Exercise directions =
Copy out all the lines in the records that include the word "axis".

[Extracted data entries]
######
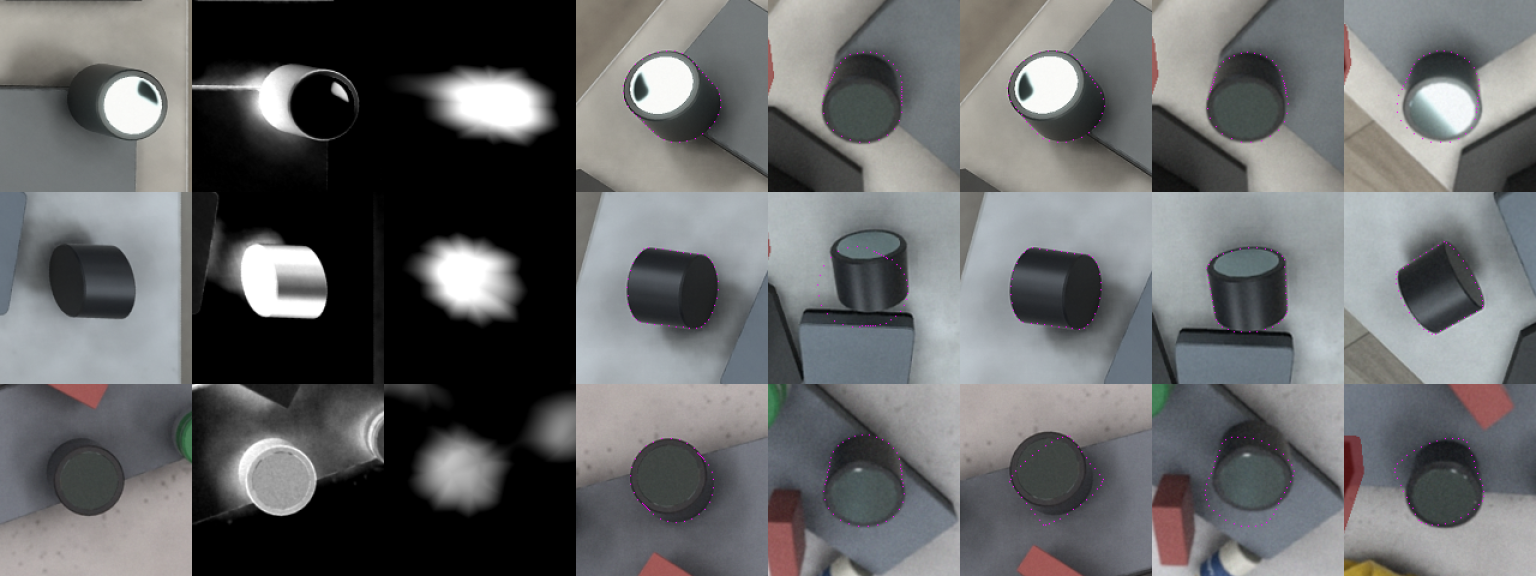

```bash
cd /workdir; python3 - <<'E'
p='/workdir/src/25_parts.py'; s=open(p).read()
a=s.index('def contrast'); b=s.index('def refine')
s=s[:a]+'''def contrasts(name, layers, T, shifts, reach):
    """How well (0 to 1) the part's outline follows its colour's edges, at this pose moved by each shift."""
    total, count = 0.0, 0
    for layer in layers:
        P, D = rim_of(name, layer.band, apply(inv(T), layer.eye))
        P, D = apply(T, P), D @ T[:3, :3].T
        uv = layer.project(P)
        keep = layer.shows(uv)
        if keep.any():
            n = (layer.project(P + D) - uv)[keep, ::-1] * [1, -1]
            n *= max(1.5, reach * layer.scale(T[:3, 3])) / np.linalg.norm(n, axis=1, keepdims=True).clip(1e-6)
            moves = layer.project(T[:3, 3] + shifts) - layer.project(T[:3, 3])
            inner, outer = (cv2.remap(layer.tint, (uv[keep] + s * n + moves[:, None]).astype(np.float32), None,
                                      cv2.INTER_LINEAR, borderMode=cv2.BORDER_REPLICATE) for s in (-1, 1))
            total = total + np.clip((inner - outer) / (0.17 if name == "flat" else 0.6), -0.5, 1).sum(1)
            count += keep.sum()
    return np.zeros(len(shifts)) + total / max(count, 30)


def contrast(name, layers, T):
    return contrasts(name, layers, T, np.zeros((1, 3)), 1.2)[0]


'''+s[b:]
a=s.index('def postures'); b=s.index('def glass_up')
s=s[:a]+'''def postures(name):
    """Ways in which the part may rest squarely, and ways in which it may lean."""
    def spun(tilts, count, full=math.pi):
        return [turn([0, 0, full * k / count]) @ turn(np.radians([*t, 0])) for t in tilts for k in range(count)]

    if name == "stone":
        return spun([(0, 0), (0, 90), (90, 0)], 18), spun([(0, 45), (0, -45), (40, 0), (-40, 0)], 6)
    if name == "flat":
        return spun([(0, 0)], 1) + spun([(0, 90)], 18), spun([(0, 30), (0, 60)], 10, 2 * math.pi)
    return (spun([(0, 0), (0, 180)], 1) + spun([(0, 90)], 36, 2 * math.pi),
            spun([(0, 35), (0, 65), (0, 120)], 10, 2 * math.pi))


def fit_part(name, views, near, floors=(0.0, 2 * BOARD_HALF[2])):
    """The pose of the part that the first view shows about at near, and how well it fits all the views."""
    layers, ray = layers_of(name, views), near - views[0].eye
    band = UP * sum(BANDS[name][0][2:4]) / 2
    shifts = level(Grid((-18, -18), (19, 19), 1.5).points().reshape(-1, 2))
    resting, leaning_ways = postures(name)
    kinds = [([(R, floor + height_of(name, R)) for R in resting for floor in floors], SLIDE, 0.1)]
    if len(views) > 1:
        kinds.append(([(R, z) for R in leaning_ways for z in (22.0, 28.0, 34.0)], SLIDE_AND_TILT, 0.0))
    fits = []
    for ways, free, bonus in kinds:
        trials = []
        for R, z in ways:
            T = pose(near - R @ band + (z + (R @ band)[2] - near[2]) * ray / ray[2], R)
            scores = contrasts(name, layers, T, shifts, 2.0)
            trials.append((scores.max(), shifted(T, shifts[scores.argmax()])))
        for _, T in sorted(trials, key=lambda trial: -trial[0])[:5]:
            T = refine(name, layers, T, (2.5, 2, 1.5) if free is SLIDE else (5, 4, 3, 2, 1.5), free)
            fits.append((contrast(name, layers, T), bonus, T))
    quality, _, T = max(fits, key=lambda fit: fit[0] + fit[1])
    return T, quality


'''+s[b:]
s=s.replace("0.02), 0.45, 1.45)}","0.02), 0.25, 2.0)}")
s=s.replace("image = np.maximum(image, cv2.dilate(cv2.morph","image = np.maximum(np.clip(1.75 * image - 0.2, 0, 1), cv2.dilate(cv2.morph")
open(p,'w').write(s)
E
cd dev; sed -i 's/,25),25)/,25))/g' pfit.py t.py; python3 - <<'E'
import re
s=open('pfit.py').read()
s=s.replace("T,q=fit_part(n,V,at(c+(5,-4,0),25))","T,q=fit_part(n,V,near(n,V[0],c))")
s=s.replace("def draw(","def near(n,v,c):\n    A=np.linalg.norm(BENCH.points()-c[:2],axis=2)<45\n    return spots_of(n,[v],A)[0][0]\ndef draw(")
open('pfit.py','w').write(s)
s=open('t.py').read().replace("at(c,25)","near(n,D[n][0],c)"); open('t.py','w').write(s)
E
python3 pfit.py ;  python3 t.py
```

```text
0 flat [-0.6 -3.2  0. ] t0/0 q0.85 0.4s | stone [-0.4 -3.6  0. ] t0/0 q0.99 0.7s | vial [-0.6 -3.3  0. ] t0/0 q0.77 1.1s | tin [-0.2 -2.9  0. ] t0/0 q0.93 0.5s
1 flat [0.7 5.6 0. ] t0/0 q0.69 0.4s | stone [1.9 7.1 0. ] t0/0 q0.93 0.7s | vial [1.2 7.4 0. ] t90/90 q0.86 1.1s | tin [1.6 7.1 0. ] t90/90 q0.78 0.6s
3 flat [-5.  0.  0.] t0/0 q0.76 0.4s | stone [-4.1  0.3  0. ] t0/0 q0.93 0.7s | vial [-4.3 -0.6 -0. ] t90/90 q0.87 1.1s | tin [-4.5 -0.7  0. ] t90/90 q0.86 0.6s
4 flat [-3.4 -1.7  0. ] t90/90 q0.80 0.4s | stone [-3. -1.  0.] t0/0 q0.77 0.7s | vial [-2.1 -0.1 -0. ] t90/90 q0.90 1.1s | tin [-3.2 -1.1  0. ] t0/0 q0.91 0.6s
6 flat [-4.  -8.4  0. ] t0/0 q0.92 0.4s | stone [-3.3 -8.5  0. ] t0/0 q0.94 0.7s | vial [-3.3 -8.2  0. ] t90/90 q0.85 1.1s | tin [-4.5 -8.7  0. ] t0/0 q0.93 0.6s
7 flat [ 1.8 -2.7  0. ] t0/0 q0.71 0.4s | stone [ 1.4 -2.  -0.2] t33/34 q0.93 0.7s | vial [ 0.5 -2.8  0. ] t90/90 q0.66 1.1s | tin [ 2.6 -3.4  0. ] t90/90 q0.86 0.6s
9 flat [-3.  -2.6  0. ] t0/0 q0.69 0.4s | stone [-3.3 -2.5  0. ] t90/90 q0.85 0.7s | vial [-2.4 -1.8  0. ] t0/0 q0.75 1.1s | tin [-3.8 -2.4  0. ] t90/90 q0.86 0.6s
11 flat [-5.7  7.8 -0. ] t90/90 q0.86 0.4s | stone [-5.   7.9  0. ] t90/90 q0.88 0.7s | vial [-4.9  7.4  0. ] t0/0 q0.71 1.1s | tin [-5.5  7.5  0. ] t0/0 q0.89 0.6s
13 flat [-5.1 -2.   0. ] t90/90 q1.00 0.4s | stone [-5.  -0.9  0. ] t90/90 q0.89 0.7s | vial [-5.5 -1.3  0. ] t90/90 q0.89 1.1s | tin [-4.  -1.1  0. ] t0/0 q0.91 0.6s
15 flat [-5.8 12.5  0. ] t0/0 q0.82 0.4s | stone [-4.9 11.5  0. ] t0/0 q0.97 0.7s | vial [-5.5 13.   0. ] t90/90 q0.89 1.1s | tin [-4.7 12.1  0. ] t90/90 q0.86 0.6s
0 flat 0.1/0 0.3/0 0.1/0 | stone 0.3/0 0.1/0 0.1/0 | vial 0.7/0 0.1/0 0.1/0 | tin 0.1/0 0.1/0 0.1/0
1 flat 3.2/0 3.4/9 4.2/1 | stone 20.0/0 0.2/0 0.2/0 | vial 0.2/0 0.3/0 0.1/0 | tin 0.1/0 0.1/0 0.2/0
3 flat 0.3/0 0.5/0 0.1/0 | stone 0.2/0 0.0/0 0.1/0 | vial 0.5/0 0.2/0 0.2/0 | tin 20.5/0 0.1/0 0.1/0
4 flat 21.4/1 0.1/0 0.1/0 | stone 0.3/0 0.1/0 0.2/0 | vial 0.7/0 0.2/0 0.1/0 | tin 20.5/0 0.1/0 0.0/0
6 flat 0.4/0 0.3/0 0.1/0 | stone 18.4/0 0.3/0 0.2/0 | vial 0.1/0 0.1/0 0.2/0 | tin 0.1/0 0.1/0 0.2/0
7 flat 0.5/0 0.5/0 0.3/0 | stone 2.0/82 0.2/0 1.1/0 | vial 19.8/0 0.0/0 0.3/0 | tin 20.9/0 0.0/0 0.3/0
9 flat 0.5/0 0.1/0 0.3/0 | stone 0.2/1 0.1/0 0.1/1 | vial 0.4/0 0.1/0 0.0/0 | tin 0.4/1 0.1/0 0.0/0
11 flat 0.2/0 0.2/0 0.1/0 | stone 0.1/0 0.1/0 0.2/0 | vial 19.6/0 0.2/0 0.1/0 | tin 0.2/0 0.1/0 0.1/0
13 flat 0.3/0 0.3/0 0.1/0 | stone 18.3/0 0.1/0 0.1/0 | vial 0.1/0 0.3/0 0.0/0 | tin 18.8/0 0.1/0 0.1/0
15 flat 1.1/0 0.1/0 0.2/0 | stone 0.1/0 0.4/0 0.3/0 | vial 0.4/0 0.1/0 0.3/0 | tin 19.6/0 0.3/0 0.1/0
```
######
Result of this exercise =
            n *= max(1.5, reach * layer.scale(T[:3, 3])) / np.linalg.norm(n, axis=1, keepdims=True).clip(1e-6)
s=s.replace("def draw(","def near(n,v,c):\n    A=np.linalg.norm(BENCH.points()-c[:2],axis=2)<45\n    return spots_of(n,[v],A)[0][0]\ndef draw(")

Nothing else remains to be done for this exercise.